Thursday, December 23, 2010

Growth vs. Population

Economists believe increasing population increases growth. It does increase gdp, but it does not generally increase gdp per capita. It can create larger markets and more specialization over time, but before it does so it also increases the supply of labor, lowers its income share, and diminishes the incentive for most technological advancement, labor saving rather than material saving. Population growth did not contribute to gdp per capita growth during the Malthusian Era. Only technology did that and population is better considered the result of growth than the cause of it.

The UK has had a stable population for over 30 years and has grown gdp per capita at rates greater than the US over that period. When population lags, investment in human capital becomes more attractive and takes up some of the slack. An aging population does slow demand growth, but still increases demand relative to supply of labor. They still need product even if they no longer need jobs. Growth slows but steadies. Transfers will rise, but government less transfers should steady or even fall with productivity as expansion is no longer necessary but sustainment still is. It does tend to be deflationary, but labor will do better than capital in such an environment. Nothing to fear, but something to expect. Need I say, deflation is (almost) always and everywhere a monetary phenomena?

In a world of more or less free trade, the question of whether population growth here is good is an anachronism. The real question lurking beneath the surface is if it were, why wouldn't population be growing on its own as a result? I am sure economists can come up with some excuses, but they fall flat in the face of evidence.

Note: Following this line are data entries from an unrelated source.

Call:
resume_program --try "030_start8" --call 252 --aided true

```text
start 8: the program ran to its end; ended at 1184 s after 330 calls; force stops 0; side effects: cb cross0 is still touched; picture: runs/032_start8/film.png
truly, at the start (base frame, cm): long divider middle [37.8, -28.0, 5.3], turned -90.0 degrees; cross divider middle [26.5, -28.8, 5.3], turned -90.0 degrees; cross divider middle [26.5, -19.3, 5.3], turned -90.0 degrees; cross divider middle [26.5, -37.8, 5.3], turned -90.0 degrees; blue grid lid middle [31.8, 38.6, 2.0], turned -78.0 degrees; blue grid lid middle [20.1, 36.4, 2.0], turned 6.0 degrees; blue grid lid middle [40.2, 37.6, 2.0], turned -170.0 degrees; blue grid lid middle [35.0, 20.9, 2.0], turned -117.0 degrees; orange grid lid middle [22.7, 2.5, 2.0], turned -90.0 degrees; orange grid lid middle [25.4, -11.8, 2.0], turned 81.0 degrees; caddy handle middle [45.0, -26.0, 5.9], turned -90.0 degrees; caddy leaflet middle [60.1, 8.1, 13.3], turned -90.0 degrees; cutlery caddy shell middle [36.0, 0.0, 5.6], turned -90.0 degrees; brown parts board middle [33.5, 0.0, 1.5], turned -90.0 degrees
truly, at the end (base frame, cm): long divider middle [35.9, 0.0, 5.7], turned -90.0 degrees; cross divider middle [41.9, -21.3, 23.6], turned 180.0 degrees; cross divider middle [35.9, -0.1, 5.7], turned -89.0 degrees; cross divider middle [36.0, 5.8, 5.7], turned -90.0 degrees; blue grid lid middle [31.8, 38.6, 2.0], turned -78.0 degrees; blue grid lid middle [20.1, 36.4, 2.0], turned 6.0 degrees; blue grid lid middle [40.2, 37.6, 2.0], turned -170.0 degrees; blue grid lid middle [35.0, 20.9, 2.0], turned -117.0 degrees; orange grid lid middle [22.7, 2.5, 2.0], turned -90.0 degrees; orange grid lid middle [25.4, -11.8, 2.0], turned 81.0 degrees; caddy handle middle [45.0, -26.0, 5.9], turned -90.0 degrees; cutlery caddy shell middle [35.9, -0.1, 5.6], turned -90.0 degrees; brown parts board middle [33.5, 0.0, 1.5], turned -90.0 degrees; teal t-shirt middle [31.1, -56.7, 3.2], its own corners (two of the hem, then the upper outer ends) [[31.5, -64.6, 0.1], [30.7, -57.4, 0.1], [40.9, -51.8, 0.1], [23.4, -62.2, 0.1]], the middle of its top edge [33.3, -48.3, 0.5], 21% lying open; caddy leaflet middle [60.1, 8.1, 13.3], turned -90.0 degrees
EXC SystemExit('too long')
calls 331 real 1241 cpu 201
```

Wednesday, December 8, 2010

Welcome to the Antipodes

There is an argument that follows from the standard New Keynesian monetary model in cutting the payroll tax one should favor the employer over the employee. The reason being that current real wages are too high, so by lowering them to the employer, the employer will be encouraged to expand hiring, while increasing real after tax incomes of employees will just make them more high. Normally this would be correct, but not during a depression. The key element of a depression is the demand for money and its preference to the demand for goods. Cutting employer costs will increase their profits but their demand for money will override their demand for goods, investment or otherwise. They will not invest it unless they see demand increase which this won't do. Cutting employee costs will increase their take home cash and their demand for money would override their demand for goods, but they are frequently credit constrained. As they are more likely to be credit constrained, increasing their cash flow will lead to more demand for goods to which employers will respond. This is a demand, not supply problem, the demand for money. Giving money to those that need it most is most stimulative of demand. Given the regressiveness of the payroll tax, and the greater credit constraints of the employees, giving money to the employees is most effective. This would not be the case if demand were growing sufficiently, but will be until the demand for money is satisfied.

Friday, December 3, 2010

Employment for a Day

The problem as I see it, is unemployment. There are two approaches, blame the unemployed for their unemployment, saying what they produce is no longer desired and they must accept whatever they can find or go without resulting in deflation, or blame the employed, saying their wages are now too high and allow inflation to lower them and raise employment. The former attempts to preserve the value of debt but erodes the amount through default while the latter erodes the value of debt but preserves its amount. What do the employed owe the unemployed? What is the moral position and what will produce the best outcomes? Will real growth increase before inflation as well?

Deflation can work to a point, generally to the extent of productivity growth so nominal wages don't have to be reduced. Beyond that it doesn't. Deflation increases real debt faster than default can eliminate it. It is not effective in the face of high unemployment. Inflation can work to a point. That point is where most resources, or at least critical resources, are in use and it is anticipated. It is effective in the face of abundant unused resources. More inflation is warranted here and now.

Ideally, there is a middle ground that lets the most heavily indebted default, the burdened have their loads lightened, and promotes sufficient growth to ease unemployment. The same level of unemployment may not be reachable if the real output potential of the economy has fallen, but the only way high unemployment can be sustained is through both market failure and monetary failure.